In the weeks immediately following our return, exactly one person asked us about our time in Mozambique. One. I had already shared many thoughts and stories and posts with many people over the year, so I don’t want people reading this post to think I’m criticizing them for not grilling me about our experience. I’m talking about people we hadn’t seen or talked to in all that time. They didn’t ask. I guess they didn’t wonder. I don’t want anyone to think that we should lead group discussions at dinner parties, but I can’t imagine not being curious enough to ask someone, “what was it like?”
But what they can’t know is the same thing I couldn’t have known a year ago: just how much our time as expats — constantly faced with disorienting dilemmas to which there is no simple solution — would permanently change us.
On more than one occasion, someone said something like, “Wow, I bet you’re glad that’s over.” But they hadn’t asked, and we hadn’t told them, about any of it yet; the statement was their conversation starter and ender, all in one. Glad that’s over. What is that, exactly? What do they think is over?
The funny thing, of course, is that they were right. The funnier thing is that they were right for all the wrong reasons.
* * *
Reverse culture shock is understanding that we have changed, and although we embrace this change, it has in some ways further isolated us. It’s also the intense discomfort of comfort, and then, rather quickly, the comfort of comfort. Some days I feel utter delight at and appreciation for all of the comforts that surround me. Other days I take them entirely for granted.
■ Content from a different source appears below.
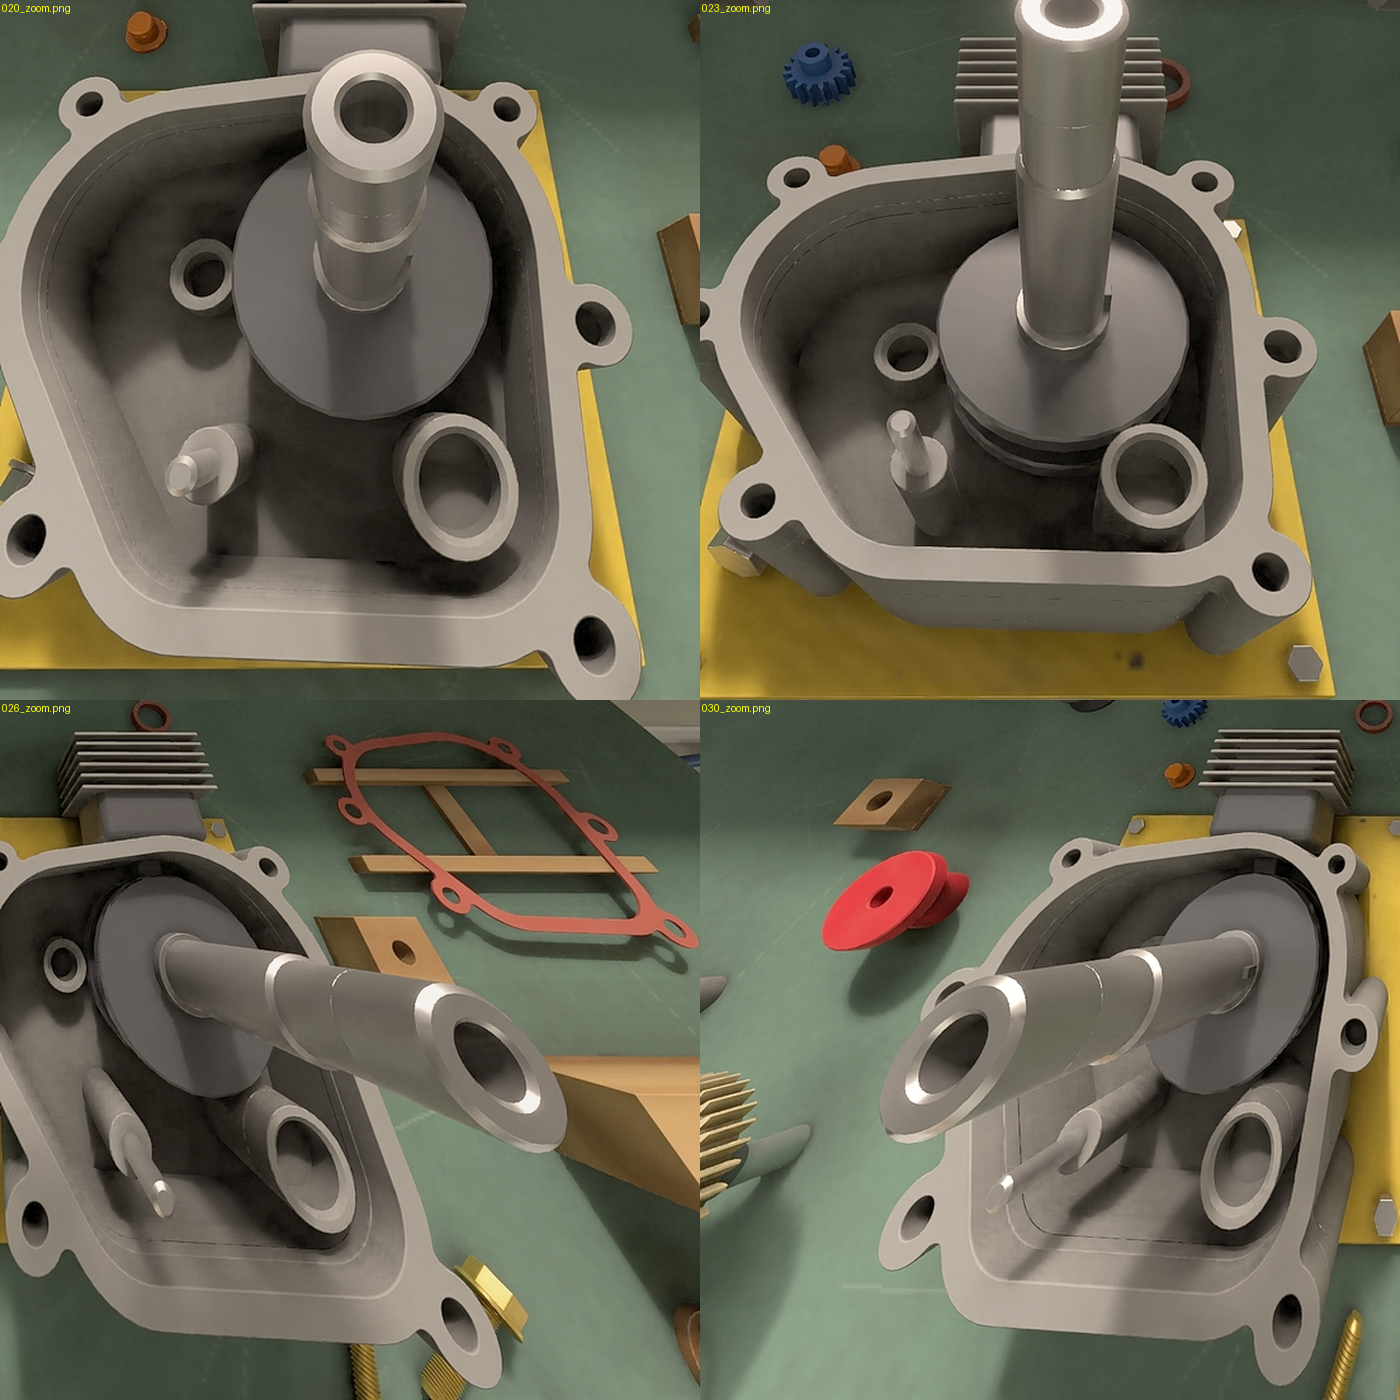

Still, I miss our friends. I miss the sight of the South African Lowveld. I miss the sense that my brain is on fire from all the learning. As obvious outsiders, we were free to observe, explore, and learn — my most comfortable mode. Here, the sense of foreignness I feel isn’t evident to others, which somehow only intensifies it.
Maybe for some people, reverse culture shock solidifies, clarifies. But for me, it’s the continuation of a process in which greyness continues pervading anything that had remained black or white. Certainty has made itself scarcer.